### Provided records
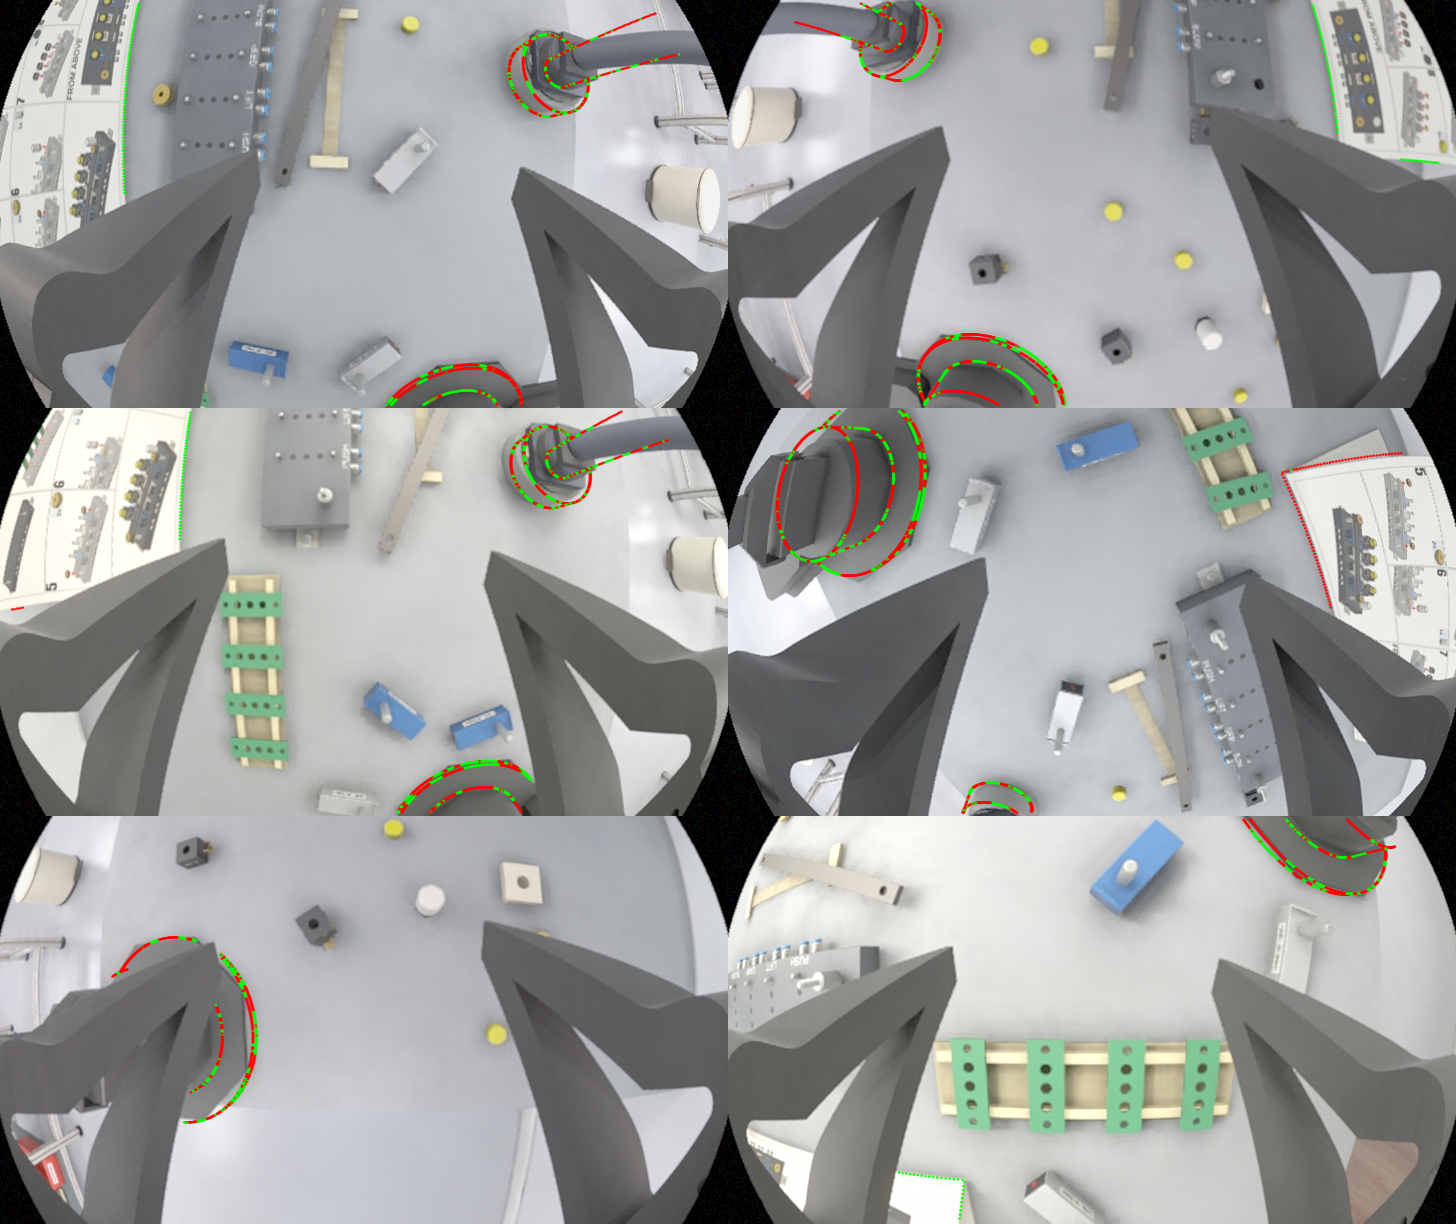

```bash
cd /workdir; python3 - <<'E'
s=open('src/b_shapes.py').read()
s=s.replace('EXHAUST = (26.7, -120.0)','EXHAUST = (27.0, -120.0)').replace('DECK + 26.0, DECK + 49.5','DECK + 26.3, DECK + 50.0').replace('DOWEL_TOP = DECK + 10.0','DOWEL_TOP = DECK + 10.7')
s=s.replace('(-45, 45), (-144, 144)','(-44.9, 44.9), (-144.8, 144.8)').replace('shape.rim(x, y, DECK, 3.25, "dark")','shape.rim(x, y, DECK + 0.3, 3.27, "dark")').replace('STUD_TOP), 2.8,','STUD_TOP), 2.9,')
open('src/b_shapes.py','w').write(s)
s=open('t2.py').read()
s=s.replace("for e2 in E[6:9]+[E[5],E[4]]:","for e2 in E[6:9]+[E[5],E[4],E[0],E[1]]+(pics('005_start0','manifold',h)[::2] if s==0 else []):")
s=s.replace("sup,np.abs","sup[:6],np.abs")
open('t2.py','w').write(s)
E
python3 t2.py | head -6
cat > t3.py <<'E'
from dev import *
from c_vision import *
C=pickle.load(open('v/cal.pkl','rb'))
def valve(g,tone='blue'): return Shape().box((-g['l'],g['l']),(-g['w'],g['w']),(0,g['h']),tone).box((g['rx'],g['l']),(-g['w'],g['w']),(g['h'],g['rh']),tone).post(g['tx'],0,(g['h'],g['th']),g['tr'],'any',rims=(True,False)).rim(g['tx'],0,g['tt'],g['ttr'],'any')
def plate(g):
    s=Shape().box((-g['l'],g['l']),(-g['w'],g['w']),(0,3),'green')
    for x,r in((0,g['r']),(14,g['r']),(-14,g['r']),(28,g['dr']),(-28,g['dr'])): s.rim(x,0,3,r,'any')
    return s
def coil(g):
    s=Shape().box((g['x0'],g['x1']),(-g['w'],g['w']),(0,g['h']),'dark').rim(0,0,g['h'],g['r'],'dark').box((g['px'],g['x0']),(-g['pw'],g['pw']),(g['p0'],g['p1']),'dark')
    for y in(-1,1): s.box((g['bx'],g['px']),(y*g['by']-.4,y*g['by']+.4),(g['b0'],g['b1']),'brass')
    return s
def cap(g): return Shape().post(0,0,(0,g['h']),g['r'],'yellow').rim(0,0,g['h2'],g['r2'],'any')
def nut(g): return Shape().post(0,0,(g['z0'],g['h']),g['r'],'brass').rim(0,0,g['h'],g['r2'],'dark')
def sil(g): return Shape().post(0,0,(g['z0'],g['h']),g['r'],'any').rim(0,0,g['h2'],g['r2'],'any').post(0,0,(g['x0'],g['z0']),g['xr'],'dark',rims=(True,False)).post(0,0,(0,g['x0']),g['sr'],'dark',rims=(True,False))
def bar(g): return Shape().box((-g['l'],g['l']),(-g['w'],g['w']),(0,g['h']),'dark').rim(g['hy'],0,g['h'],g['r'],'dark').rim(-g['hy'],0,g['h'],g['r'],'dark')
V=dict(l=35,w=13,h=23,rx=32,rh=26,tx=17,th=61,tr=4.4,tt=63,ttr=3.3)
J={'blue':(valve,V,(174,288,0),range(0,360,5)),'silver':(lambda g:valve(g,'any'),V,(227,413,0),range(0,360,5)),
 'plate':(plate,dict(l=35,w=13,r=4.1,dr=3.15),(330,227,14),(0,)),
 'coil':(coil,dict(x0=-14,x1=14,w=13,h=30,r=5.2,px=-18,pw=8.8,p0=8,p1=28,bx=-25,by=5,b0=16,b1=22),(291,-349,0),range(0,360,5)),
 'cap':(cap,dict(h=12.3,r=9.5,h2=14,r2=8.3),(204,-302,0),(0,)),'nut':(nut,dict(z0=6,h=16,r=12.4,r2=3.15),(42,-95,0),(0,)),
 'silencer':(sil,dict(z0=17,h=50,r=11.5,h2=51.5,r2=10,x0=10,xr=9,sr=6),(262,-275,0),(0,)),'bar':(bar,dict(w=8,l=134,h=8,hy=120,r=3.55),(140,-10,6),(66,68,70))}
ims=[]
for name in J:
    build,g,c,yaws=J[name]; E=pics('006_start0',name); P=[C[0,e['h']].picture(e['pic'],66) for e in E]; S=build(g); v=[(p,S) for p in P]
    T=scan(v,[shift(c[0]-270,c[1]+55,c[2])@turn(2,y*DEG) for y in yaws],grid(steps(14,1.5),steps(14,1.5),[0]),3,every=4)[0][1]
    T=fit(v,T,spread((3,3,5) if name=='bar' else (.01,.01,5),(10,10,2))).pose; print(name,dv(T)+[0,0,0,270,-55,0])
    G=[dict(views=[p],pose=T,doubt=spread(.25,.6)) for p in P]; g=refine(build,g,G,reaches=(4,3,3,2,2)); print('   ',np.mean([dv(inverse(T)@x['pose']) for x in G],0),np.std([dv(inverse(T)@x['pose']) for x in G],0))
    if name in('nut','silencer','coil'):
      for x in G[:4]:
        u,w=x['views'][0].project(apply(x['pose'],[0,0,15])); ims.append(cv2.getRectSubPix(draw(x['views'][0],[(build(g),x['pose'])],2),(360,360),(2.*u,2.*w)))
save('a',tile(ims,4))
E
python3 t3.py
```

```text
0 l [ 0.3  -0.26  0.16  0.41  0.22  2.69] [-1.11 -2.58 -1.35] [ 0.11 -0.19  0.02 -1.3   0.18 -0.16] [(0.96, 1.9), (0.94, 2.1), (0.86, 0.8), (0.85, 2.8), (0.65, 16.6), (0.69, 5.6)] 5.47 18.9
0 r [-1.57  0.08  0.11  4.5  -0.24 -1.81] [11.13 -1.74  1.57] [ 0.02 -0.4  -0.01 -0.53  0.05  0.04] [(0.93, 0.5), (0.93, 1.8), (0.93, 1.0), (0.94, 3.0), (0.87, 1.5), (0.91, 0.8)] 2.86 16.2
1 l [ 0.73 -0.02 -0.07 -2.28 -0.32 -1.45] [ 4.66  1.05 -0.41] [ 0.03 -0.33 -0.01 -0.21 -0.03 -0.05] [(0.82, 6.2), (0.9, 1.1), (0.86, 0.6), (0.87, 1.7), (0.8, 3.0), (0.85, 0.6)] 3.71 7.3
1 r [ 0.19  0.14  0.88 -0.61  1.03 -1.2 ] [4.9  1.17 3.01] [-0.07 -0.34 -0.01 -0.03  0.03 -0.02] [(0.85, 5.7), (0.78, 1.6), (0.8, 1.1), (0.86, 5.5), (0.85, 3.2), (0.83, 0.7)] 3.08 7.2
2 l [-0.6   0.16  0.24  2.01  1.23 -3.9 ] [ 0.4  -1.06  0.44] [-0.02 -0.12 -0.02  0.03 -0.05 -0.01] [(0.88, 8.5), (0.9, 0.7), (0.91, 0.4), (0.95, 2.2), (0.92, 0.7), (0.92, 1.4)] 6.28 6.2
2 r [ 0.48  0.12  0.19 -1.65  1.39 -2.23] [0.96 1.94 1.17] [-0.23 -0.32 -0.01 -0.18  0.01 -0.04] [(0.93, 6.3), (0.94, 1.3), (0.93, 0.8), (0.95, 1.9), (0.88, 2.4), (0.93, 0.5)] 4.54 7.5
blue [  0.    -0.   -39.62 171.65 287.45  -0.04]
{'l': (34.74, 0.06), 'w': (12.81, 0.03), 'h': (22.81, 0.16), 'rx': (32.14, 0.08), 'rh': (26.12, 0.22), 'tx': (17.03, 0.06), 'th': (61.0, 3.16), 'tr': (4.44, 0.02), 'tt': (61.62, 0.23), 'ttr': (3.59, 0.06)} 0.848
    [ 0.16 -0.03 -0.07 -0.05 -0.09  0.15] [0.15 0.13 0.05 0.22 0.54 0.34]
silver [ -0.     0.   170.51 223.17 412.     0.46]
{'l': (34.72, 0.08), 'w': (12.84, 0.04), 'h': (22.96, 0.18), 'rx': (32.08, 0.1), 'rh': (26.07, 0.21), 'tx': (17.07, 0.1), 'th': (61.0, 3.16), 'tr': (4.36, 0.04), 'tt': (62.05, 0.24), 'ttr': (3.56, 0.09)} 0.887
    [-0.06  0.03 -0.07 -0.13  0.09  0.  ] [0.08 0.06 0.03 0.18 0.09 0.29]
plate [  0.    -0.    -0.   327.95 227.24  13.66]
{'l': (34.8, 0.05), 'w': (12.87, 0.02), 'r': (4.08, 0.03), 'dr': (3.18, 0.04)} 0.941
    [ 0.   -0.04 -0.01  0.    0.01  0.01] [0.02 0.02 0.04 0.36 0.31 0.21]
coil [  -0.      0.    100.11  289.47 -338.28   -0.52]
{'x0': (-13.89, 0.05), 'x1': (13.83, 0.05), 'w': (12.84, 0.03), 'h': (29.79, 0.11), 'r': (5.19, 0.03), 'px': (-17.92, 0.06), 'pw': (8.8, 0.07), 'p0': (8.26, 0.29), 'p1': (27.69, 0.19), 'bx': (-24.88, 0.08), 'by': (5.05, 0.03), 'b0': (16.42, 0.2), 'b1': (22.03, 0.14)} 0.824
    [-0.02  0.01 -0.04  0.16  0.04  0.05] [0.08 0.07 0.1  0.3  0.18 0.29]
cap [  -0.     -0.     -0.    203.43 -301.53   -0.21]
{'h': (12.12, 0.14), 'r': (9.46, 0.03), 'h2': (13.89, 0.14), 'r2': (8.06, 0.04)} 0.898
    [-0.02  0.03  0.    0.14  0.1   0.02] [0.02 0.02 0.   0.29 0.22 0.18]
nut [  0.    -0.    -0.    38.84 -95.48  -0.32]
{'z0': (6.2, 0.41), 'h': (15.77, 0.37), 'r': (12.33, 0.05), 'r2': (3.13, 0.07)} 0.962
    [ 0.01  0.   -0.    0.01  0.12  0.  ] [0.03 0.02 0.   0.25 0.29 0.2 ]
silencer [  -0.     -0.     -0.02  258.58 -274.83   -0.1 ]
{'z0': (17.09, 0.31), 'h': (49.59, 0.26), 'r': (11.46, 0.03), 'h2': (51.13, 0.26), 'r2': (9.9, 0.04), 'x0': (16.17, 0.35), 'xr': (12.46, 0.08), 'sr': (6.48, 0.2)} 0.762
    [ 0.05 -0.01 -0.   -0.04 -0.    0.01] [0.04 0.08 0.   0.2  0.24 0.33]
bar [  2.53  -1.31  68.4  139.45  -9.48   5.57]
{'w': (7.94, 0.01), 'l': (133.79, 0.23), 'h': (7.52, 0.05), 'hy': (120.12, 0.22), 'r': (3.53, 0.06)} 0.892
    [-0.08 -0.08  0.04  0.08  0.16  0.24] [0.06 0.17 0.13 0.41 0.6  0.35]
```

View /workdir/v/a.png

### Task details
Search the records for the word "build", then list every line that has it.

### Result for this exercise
    build,g,c,yaws=J[name]; E=pics('006_start0',name); P=[C[0,e['h']].picture(e['pic'],66) for e in E]; S=build(g); v=[(p,S) for p in P]
    G=[dict(views=[p],pose=T,doubt=spread(.25,.6)) for p in P]; g=refine(build,g,G,reaches=(4,3,3,2,2)); print('   ',np.mean([dv(inverse(T)@x['pose']) for x in G],0),np.std([dv(inverse(T)@x['pose']) for x in G],0))
        u,w=x['views'][0].project(apply(x['pose'],[0,0,15])); ims.append(cv2.getRectSubPix(draw(x['views'][0],[(build(g),x['pose'])],2),(360,360),(2.*u,2.*w)))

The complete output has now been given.